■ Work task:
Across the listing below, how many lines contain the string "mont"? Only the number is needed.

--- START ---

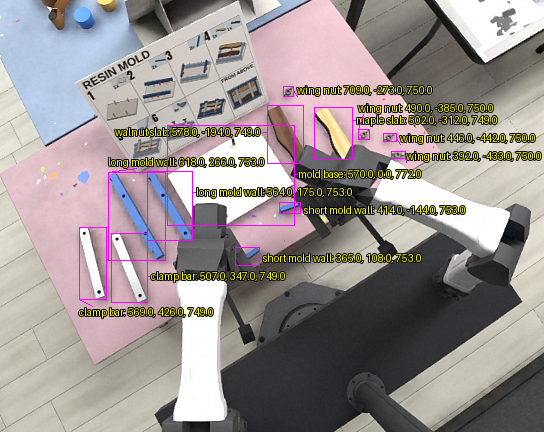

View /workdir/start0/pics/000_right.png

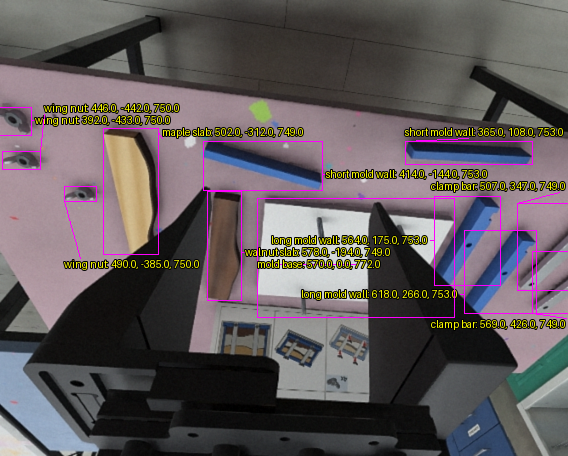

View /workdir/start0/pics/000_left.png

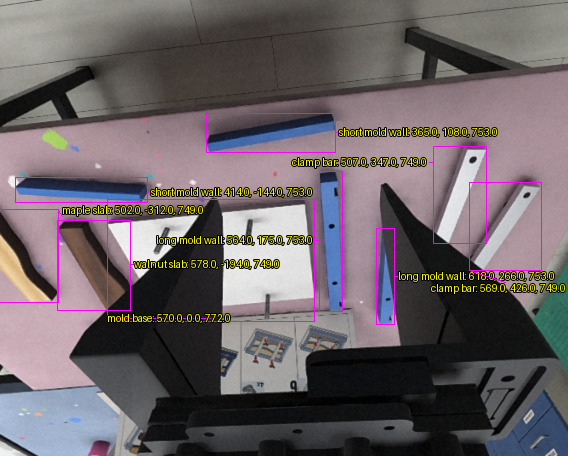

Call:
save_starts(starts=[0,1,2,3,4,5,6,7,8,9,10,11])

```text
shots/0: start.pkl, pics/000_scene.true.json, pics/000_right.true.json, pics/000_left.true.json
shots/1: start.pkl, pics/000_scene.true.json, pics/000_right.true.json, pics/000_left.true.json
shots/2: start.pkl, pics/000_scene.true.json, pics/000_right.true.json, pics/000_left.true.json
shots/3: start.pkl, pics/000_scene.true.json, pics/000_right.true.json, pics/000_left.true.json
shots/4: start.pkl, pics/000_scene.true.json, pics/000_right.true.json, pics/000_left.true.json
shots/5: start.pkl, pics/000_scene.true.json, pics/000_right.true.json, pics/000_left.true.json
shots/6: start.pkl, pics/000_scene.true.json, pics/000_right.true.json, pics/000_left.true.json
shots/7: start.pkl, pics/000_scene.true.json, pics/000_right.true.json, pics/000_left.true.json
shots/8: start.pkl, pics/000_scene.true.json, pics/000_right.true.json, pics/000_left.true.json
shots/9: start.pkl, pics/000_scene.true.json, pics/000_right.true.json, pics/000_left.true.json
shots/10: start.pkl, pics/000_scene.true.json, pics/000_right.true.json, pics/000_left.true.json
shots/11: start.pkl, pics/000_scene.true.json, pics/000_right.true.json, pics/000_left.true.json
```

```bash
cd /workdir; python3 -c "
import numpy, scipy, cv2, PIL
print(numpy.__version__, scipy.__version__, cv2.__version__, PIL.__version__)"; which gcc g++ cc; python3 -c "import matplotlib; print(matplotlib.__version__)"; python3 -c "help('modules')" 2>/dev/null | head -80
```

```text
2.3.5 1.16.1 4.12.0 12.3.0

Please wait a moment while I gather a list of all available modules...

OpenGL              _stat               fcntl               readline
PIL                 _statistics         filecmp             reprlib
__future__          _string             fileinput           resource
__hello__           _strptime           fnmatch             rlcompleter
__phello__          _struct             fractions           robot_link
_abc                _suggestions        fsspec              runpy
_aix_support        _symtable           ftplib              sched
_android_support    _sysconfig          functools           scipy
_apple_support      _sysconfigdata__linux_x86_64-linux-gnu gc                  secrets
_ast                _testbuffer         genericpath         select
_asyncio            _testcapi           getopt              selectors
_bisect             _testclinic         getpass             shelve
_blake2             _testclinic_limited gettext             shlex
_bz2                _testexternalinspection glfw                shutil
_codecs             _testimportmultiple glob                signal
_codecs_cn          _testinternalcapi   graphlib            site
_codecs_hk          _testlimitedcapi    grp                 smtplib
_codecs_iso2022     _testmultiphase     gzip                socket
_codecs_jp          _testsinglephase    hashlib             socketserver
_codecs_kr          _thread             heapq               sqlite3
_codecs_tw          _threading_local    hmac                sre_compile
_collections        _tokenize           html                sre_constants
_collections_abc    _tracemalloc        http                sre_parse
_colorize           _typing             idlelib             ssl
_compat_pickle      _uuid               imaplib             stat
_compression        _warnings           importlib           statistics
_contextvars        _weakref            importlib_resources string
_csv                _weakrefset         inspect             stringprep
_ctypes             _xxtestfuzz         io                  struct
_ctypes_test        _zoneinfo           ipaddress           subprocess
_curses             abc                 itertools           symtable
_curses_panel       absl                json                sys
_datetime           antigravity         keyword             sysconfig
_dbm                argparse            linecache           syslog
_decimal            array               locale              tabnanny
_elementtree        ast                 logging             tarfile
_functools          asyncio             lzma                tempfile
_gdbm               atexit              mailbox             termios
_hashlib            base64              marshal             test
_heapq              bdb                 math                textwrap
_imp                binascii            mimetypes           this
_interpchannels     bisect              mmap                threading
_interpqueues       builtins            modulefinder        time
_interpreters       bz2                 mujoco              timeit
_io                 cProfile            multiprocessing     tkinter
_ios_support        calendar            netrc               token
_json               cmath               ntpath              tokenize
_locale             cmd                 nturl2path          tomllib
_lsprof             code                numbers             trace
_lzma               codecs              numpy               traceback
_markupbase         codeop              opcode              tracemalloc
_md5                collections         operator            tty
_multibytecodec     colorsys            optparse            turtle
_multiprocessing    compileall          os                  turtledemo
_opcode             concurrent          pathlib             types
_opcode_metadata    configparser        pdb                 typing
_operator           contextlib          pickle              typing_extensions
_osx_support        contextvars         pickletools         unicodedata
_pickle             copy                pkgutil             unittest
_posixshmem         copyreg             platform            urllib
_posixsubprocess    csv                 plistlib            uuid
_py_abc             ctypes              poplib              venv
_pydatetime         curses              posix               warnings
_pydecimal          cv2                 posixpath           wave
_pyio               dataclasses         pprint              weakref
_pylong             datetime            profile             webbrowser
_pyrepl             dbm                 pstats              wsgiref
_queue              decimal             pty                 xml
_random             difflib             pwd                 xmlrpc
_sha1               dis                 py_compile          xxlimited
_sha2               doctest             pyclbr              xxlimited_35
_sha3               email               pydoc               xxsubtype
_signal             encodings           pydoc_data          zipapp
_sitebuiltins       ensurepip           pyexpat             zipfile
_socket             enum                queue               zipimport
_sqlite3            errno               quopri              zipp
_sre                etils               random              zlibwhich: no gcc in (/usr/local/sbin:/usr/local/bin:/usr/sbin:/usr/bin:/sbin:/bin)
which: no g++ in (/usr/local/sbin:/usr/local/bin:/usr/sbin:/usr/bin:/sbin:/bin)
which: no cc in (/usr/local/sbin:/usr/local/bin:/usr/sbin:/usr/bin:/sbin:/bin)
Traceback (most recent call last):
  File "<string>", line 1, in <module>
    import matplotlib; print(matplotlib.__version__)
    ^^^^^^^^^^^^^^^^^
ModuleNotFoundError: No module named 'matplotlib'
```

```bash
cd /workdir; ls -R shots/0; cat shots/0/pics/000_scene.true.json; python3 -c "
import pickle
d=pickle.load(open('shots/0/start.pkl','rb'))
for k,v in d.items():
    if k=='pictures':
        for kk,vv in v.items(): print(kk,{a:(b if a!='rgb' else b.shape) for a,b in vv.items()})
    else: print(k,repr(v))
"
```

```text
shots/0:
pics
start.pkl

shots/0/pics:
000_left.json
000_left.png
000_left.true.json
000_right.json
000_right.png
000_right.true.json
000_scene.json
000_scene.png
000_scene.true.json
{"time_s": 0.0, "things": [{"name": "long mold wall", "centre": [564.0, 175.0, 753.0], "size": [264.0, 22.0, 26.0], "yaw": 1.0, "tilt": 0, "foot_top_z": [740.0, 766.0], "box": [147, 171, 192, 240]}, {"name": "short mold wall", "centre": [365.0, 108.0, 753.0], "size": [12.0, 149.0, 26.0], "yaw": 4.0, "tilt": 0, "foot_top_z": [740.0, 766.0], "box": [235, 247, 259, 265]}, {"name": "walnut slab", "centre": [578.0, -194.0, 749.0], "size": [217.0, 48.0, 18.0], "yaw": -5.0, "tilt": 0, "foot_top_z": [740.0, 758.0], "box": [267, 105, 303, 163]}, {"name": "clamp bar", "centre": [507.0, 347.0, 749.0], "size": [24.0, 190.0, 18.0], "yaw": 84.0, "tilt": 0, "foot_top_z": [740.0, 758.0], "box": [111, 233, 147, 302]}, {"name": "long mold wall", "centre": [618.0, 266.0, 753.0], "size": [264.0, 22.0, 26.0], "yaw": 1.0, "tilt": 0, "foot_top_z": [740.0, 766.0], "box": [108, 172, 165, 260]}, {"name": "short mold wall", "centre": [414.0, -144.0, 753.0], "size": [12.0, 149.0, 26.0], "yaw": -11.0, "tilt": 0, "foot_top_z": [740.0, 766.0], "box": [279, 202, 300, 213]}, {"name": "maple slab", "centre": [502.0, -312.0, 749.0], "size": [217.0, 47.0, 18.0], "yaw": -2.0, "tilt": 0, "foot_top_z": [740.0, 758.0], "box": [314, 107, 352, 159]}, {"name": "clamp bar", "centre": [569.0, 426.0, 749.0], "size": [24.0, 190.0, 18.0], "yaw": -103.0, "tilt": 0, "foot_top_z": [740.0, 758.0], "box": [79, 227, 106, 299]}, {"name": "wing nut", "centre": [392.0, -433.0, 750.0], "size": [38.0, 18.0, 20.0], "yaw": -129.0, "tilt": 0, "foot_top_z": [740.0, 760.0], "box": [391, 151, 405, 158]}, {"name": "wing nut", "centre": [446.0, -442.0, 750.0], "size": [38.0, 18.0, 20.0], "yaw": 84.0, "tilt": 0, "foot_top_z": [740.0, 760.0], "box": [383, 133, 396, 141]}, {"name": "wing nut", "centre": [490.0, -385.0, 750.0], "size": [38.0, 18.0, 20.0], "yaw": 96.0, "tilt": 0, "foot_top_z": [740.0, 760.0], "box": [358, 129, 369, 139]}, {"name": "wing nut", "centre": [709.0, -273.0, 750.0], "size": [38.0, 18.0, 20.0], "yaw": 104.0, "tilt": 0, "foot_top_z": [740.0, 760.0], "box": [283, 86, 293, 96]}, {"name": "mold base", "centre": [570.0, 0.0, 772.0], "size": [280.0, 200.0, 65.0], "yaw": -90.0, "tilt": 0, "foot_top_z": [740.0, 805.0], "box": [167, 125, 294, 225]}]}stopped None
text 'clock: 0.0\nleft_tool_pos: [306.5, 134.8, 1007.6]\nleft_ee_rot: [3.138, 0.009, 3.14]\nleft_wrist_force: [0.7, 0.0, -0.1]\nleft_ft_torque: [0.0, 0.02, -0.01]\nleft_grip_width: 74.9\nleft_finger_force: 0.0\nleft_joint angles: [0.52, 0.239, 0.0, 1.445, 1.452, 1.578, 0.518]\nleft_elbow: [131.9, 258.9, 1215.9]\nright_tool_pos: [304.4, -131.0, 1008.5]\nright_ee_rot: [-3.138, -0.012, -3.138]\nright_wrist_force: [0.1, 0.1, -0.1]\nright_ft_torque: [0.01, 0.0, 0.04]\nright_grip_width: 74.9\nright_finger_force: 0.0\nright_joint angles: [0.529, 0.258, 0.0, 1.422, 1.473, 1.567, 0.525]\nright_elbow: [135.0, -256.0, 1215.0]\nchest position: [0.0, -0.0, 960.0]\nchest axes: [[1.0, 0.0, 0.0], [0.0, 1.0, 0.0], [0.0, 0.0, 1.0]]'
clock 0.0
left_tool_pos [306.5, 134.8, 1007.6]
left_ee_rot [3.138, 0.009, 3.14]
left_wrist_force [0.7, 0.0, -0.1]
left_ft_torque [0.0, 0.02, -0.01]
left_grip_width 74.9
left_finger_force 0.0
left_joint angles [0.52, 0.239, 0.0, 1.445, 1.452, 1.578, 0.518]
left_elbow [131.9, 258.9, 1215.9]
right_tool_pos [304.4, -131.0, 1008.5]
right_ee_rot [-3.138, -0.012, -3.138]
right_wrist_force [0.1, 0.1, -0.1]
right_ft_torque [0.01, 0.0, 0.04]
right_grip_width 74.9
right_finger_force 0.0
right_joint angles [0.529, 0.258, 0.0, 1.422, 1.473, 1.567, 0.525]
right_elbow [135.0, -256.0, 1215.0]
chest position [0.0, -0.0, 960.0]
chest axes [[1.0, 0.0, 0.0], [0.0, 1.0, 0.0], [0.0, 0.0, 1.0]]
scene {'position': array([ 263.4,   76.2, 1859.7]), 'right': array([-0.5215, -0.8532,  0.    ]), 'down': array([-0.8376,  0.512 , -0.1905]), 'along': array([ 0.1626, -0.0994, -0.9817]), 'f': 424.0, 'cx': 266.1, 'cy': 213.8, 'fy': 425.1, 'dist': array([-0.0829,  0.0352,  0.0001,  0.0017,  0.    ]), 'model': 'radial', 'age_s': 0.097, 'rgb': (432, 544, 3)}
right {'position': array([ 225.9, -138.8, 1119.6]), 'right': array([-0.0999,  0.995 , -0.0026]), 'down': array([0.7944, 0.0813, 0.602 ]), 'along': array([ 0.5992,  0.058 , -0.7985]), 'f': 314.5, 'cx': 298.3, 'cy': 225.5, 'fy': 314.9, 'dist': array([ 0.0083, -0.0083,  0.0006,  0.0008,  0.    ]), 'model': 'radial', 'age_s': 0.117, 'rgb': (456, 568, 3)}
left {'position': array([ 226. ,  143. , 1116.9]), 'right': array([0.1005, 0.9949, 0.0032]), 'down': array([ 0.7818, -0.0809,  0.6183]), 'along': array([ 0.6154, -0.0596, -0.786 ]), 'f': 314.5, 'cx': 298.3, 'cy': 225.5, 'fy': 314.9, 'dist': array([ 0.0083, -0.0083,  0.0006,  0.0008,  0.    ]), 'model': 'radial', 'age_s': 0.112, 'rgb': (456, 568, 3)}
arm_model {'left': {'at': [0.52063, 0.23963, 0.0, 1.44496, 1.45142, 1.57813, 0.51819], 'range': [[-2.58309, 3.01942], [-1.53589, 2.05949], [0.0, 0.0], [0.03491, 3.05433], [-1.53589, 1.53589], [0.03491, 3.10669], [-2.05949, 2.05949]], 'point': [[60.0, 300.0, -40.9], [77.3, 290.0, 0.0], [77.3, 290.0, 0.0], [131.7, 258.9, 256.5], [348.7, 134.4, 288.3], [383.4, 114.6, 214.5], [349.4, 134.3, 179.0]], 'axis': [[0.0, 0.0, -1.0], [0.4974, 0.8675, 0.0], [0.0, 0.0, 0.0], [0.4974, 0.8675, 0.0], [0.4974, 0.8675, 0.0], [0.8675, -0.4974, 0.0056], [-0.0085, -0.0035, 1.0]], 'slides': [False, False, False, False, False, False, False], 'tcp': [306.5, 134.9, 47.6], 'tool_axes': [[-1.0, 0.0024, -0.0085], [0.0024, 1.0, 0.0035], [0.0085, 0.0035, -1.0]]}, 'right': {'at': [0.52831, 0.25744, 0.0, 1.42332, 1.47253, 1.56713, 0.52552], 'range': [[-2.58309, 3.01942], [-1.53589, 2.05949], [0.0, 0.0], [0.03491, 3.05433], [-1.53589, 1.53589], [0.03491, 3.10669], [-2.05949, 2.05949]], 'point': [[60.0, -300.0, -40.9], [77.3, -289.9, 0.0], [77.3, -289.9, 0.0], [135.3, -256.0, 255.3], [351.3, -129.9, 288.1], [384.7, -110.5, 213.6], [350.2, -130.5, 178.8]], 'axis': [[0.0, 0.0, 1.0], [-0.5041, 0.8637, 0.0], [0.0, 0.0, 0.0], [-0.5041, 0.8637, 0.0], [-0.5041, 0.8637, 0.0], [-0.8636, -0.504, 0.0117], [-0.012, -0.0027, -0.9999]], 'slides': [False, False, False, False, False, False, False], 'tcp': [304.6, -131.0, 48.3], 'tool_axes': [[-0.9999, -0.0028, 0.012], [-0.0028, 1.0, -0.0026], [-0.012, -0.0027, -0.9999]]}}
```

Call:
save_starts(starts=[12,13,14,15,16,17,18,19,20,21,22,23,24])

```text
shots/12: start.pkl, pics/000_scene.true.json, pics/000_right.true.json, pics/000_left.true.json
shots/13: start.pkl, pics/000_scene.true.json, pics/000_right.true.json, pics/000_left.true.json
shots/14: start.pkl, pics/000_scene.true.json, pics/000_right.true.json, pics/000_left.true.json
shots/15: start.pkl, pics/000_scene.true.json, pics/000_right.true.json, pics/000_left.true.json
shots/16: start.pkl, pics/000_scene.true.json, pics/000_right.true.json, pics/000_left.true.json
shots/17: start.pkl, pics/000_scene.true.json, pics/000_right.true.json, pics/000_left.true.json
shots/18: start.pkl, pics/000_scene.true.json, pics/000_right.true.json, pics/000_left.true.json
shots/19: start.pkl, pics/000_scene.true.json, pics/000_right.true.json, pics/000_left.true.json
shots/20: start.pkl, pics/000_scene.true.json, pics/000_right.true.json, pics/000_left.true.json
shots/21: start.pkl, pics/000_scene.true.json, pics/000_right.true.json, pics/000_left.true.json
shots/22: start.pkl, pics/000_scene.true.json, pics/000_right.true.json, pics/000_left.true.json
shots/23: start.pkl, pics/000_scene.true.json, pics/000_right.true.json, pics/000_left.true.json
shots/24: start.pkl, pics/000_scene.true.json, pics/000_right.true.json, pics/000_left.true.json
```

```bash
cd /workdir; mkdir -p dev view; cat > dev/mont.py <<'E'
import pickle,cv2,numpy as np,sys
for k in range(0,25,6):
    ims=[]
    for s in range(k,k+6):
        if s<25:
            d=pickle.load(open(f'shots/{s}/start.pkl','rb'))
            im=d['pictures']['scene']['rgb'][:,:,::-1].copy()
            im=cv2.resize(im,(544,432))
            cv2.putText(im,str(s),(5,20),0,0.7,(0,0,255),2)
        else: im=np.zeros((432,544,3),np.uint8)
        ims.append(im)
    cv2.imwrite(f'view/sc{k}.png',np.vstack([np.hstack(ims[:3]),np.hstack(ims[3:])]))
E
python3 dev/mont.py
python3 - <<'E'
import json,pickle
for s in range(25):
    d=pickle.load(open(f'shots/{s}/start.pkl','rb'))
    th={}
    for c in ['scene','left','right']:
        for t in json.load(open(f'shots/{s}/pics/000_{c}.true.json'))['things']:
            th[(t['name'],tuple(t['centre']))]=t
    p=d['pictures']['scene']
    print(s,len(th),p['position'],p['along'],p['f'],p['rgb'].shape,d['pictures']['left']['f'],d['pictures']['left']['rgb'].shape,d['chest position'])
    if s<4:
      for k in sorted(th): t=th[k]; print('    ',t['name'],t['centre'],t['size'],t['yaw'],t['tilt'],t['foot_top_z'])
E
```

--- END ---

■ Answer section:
2